Some security applications allow two hosts that have not had previous 
contact to communicate securely. Two common examples of these 
applications are IPsec and SSH.

In order for the two hosts to identify each other and therefore 
thwart man-in-the-middle attacks, they use public key cryptography to 
sign appropriate messages to each other, as specified in the 
application protocols. In order to do this, each host must both
(a) get the public key of the other
(b) trust that the public key is in fact authentically bound to the other host

Three broad categories of mechanisms for getting the public key of 
another host are:
(a)(1) Ask the host itself
(a)(2) Ask a server that is somehow associated with the host
(a)(3) Ask a bunch of servers that are not associated with the host 
but are known to have a bunch of keys

Two broad categories of mechanisms for trusting the binding of a 
particular public key to a host are:
(b)(1) hierarchical or web of trust to one or more inherently-trusted keys
(b)(2) out-of-band trust of the particular key



Commentary:

All discussion of "keys" falls into category (b)(2) because there is 
no associated reason why someone should trust the key. Out-of-band 
trust implies that the process cannot be done automatically; this in 
turn means that the system won't scale.

(b)(1) implies that users understand trust, and also understand 
transitive trust. This has proven to be false, but no one has come up 
with any other solution in the (b) space.

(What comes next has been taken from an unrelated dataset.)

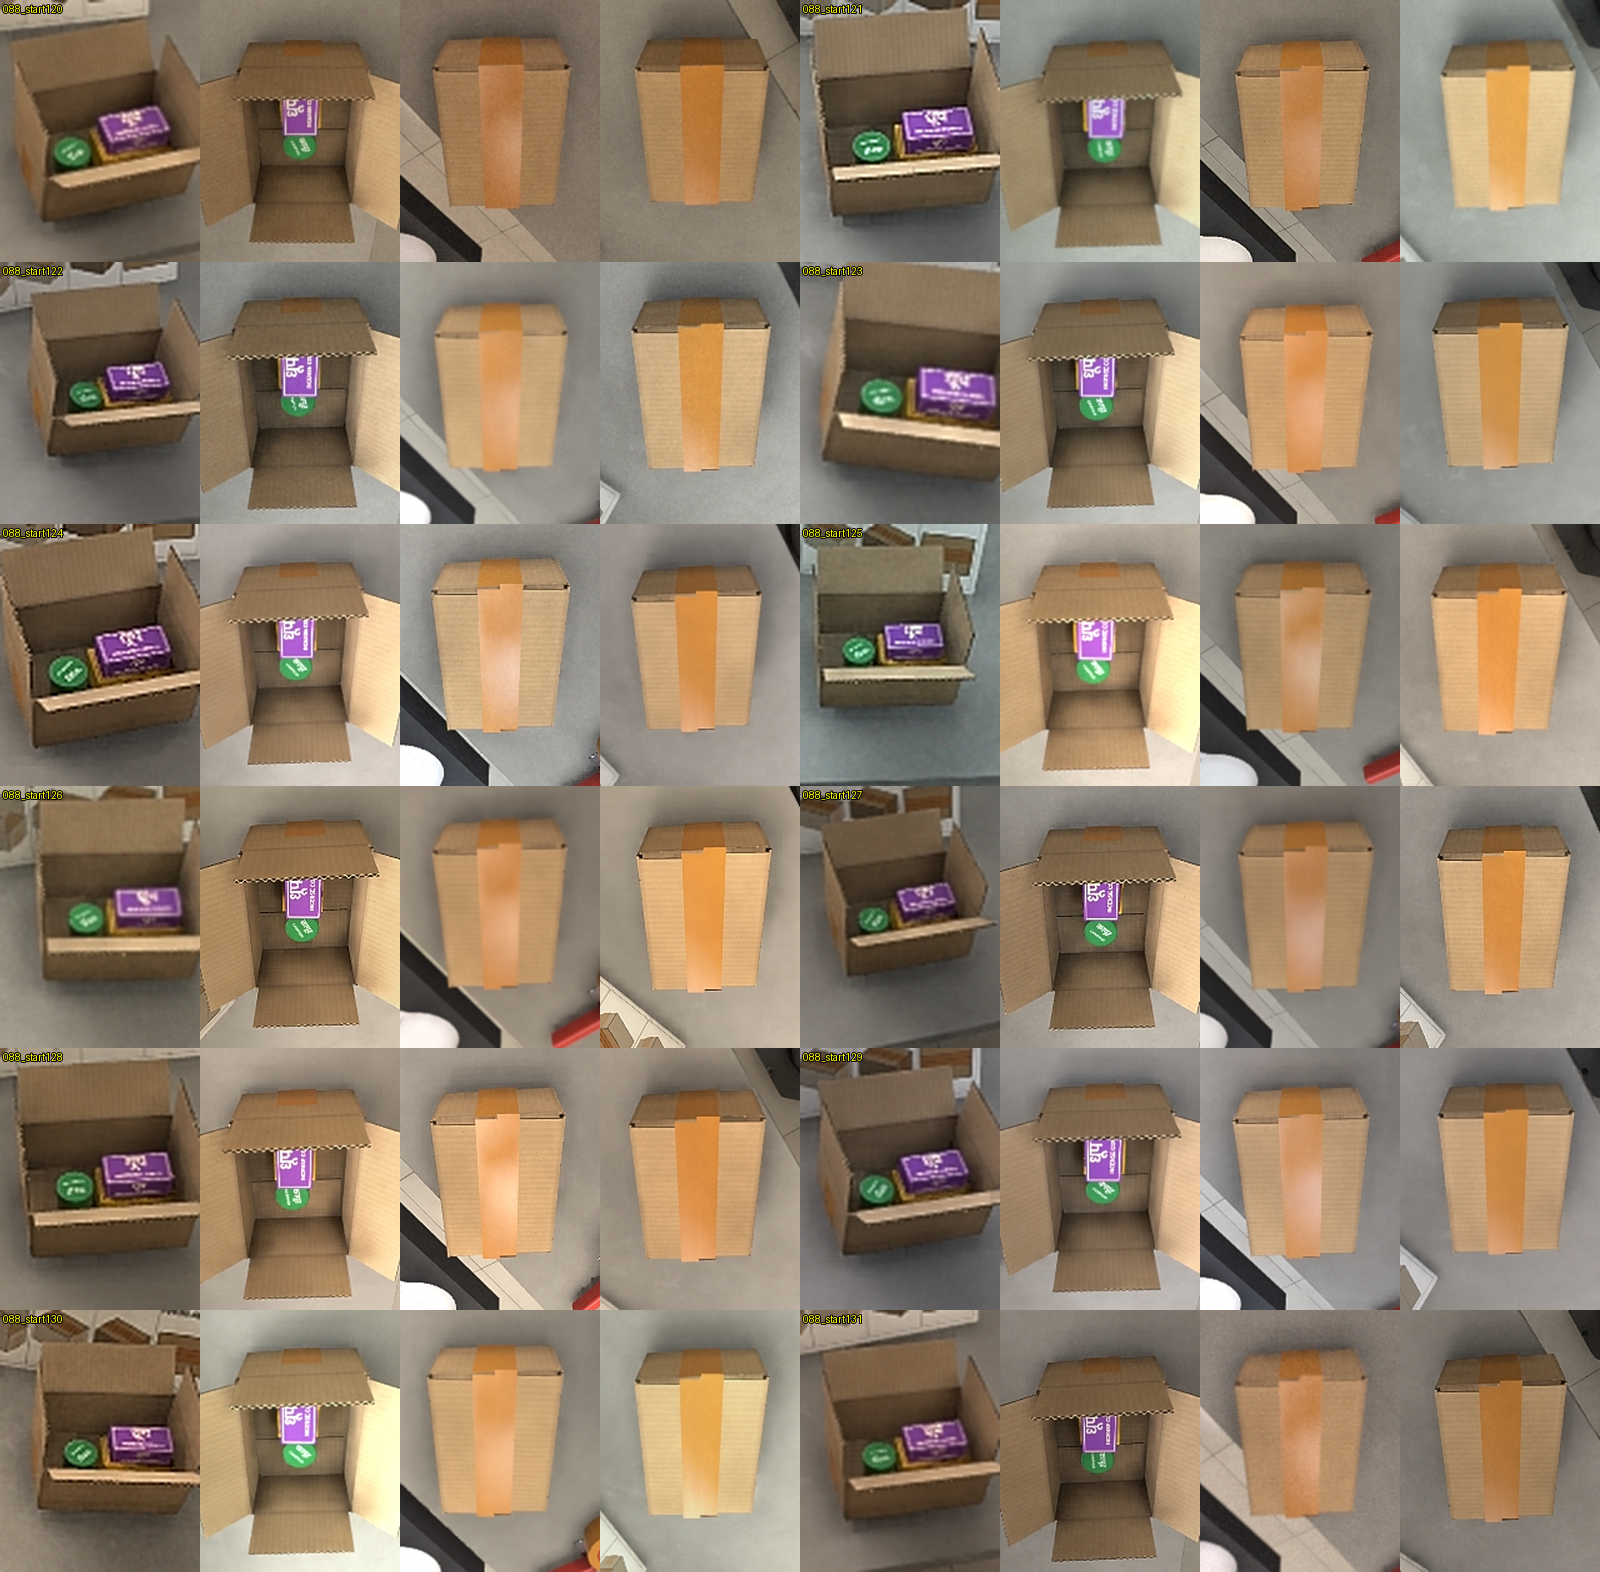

(b)(1) also implies that the recipient of the certificate has enough 
intermediate certificates to definitively trust or not trust the key 
binding in question. Today, that means that either the recipient is 
prescient, that all trust-trees have a depth of exactly two, or that 
the system delivering the certificate also needs to deliver 
additional certificates. Note that the PKIX WG is working on a 
protocol  that will enable someone to ask someone else for the 
additional certificates, but work on that has been (typically) slow 
and tedious.

The "do it in the DNS" solutions appear to be (a)(2) plus (b)(1). Ask 
the server which knows about the DNS records for the server in 
question; chain through certificates to the DNS root.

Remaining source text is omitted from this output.